110円の知性

110円(税込)の古本を読んで得た知性とはこんなもの(消費税変更に合わせて改題)。

多読術(松岡正剛著)

 本書はちくまプリマー新書版(2009年初版)で読む。

 私としては新しい本であるがこれも古本である、世の中の新陳代謝の激しさにとまどうところもあるが、まぁ、リーズナブルに私の手元に来たことは、僥倖ではある。

 著者の読書の凄まじさはどなたもご存知のところだと思うが、当然、どんな読書をしているのだろうかという疑問はわいてくる。
 そこで、本書の出番ということになる。

 本書では様々な側面から(インタビュー形式で)読書について語るのだが、私として感じたのは、読書には様々な方法があり、例えば、速読が単純に良いというわけではないこと、そして、多読することで、それぞれの本を関連付けること、すなわち、知識の構造化をすることが大事だということだ。

 今まで、本に対して受身、すなわち単純に読むことだけをしてきたが、その方法は、読書した本の内容を統合していくことで、新しい何かを創り出すことができるという、そういう機会を喪失していたことなになっていたことに気づくのだ。
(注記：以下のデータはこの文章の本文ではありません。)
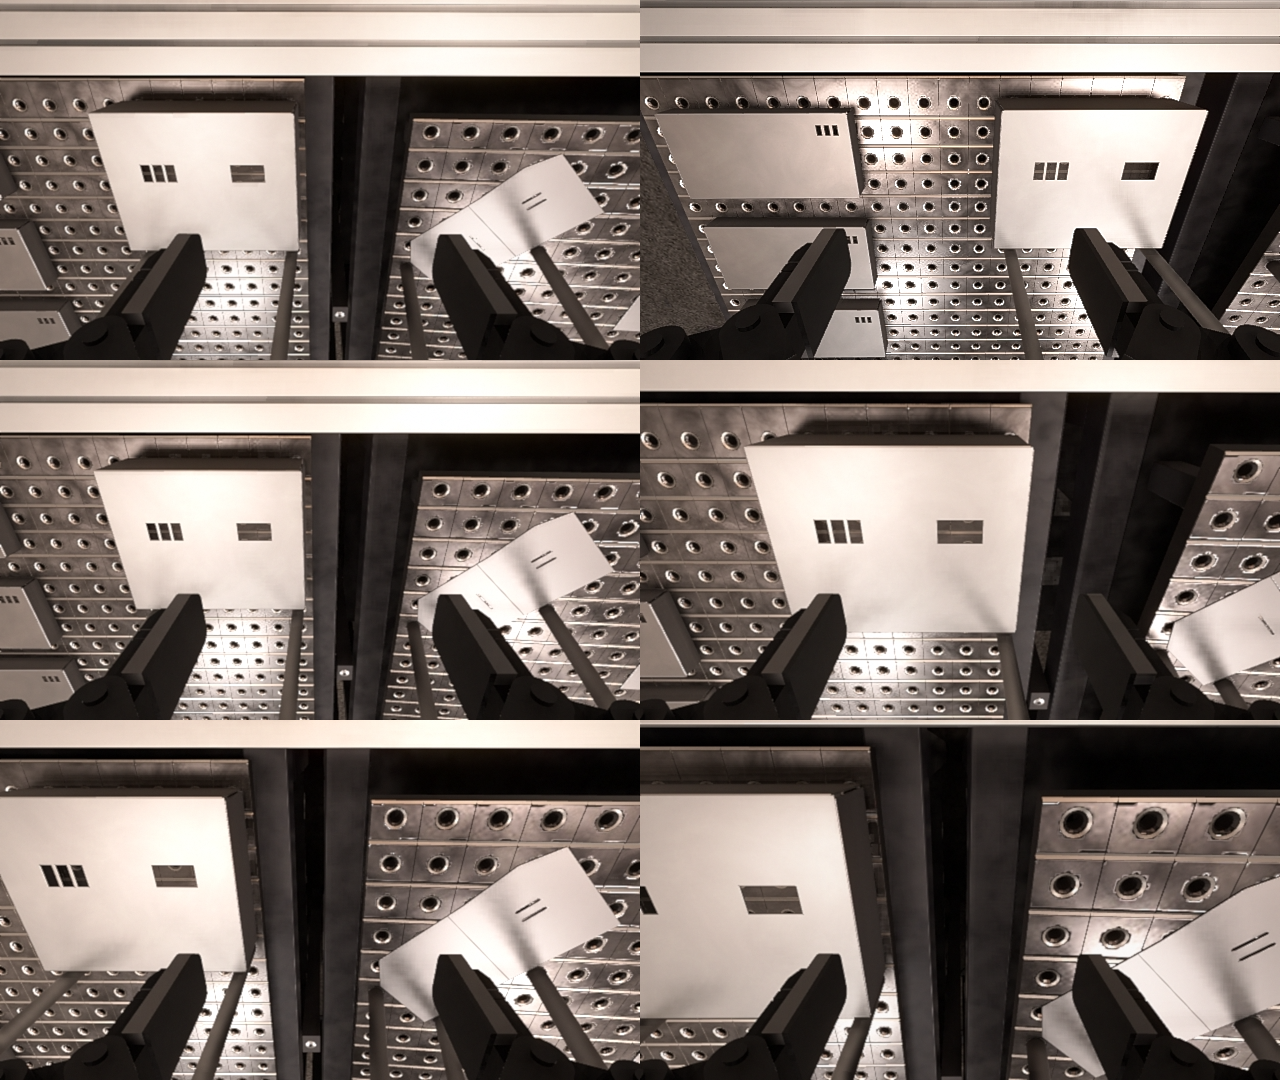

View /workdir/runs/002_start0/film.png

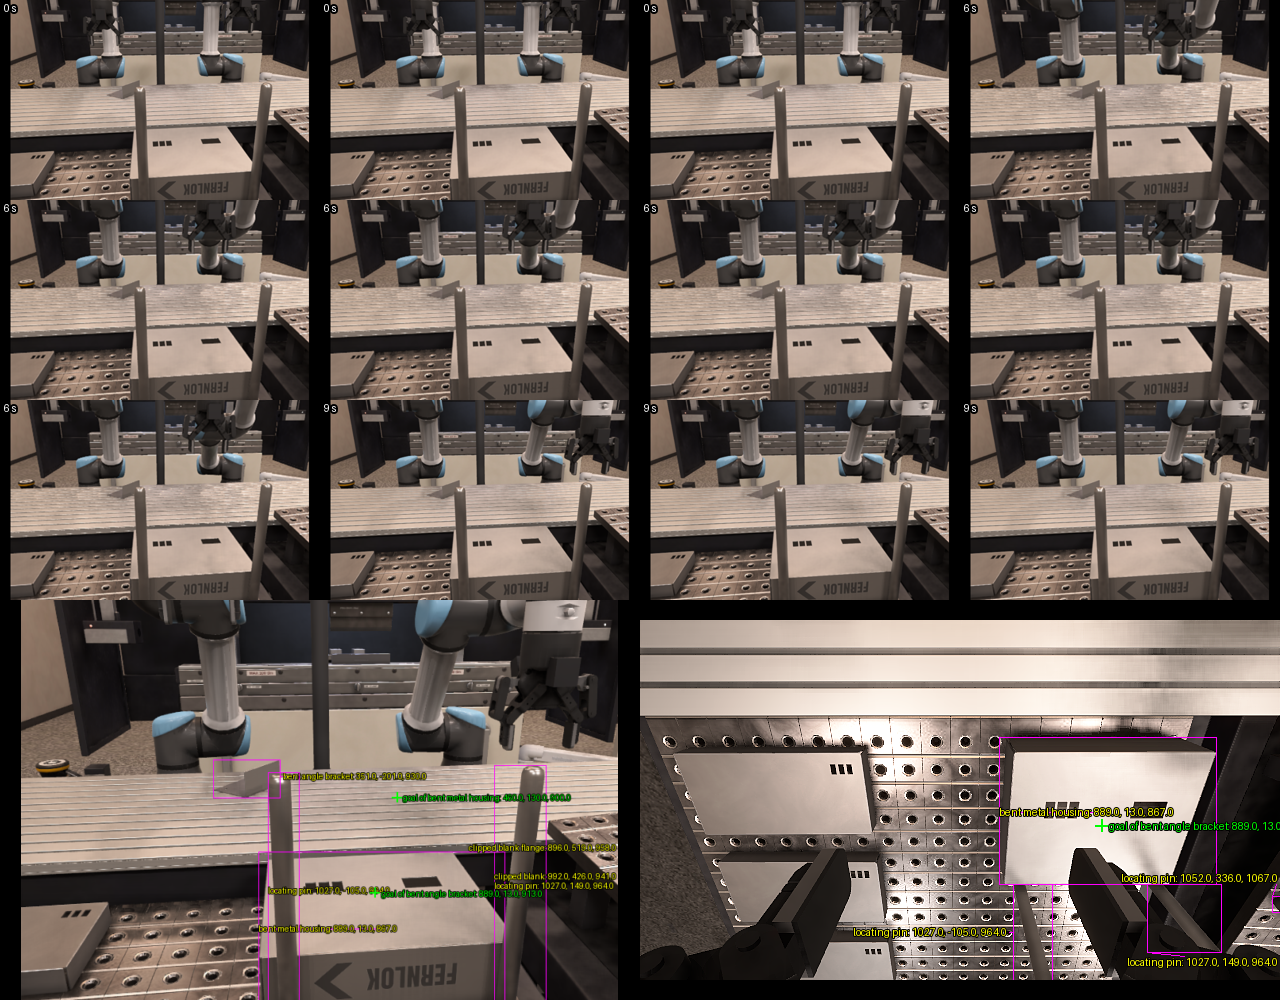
 まぁ、今までの読書は初心者レベルと考え、今後は何かを生み出すための読書へと方向転化できればなぁと思う。

【蛇足】
 古本屋を巡って、古典の価値がデフレしていることに気づく、しかし、それは反面、安価に知識の収集ができることでもある。
 その状況を享受しつつも、例えば廣松渉三木清南原繁等々の書籍が100円であるという現実には、不安を感じている。